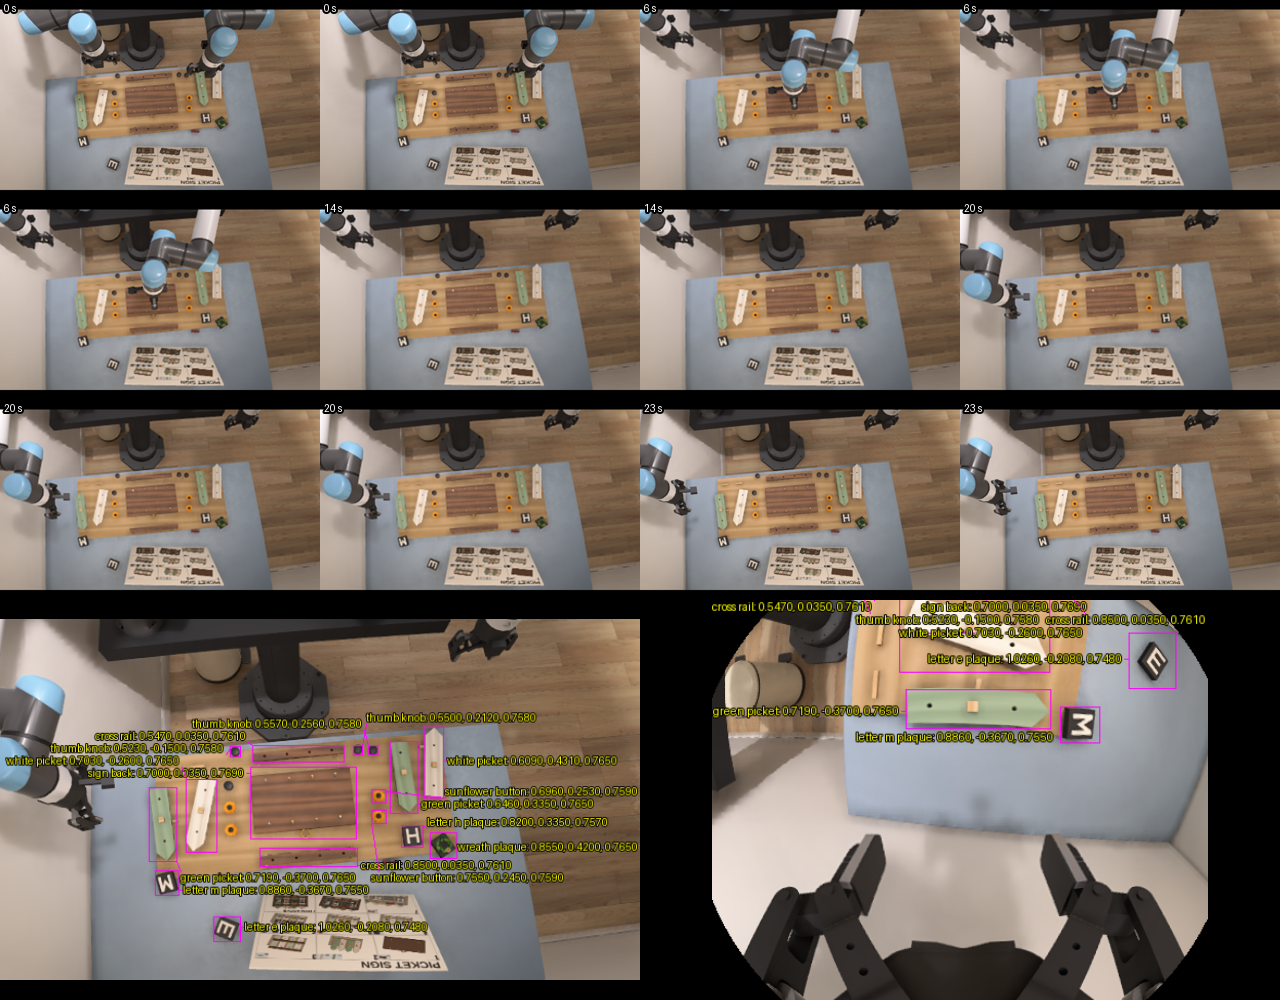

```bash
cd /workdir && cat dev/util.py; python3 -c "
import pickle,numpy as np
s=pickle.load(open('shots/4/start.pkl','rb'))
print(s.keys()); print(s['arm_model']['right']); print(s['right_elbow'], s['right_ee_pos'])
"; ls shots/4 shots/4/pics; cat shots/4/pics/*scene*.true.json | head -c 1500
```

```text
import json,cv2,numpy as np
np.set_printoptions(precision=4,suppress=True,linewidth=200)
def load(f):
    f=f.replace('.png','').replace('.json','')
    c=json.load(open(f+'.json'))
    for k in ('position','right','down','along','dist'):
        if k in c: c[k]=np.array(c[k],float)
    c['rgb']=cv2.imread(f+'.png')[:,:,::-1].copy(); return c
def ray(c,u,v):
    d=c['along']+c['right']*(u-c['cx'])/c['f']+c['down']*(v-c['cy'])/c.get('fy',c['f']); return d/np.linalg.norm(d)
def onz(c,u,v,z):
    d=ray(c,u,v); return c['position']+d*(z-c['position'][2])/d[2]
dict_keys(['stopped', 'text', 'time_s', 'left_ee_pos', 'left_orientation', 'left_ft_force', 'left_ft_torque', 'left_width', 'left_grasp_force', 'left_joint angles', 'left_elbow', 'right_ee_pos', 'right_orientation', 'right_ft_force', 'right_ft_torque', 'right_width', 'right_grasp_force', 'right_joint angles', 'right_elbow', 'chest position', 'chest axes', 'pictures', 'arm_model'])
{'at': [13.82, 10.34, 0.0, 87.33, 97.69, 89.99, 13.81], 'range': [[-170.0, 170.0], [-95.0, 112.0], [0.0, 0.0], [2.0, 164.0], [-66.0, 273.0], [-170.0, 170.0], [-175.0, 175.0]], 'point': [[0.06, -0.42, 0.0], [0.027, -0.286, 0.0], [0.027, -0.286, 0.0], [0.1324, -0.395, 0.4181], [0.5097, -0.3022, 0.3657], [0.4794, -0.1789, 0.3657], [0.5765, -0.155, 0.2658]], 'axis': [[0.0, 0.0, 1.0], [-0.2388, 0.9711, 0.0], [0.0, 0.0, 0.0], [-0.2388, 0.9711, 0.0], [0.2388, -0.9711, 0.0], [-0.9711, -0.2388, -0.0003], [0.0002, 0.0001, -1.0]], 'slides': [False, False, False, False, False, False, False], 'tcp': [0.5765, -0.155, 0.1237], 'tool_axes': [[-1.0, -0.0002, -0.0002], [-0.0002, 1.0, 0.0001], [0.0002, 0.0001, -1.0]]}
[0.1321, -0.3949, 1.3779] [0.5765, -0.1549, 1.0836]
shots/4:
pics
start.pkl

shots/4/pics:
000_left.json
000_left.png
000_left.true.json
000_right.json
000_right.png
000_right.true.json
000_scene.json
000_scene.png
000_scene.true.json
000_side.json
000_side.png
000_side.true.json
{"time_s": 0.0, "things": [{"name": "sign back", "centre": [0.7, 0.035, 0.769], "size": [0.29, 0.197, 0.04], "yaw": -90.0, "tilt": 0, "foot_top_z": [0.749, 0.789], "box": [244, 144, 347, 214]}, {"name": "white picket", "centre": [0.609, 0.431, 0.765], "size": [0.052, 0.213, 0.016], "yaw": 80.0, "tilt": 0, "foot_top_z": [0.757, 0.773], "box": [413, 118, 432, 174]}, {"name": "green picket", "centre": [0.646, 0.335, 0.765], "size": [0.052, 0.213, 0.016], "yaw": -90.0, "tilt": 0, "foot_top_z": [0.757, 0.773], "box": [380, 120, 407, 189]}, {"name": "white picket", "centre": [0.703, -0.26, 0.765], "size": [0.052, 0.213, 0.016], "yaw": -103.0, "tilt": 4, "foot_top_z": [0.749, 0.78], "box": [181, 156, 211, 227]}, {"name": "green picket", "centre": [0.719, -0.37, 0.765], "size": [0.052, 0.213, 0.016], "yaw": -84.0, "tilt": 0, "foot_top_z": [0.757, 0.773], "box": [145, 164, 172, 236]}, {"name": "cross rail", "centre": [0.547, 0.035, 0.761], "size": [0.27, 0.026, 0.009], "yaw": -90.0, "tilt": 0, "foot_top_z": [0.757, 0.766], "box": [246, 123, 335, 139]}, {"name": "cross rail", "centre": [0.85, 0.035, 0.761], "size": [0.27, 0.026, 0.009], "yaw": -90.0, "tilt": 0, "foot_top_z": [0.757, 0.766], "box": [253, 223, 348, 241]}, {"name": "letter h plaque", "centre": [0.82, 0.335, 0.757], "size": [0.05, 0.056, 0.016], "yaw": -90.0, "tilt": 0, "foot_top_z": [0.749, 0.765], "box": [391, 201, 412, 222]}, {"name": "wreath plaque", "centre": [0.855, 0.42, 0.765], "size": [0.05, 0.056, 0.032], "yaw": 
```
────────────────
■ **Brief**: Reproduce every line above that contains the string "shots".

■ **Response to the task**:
s=pickle.load(open('shots/4/start.pkl','rb'))
"; ls shots/4 shots/4/pics; cat shots/4/pics/*scene*.true.json | head -c 1500
shots/4:
shots/4/pics:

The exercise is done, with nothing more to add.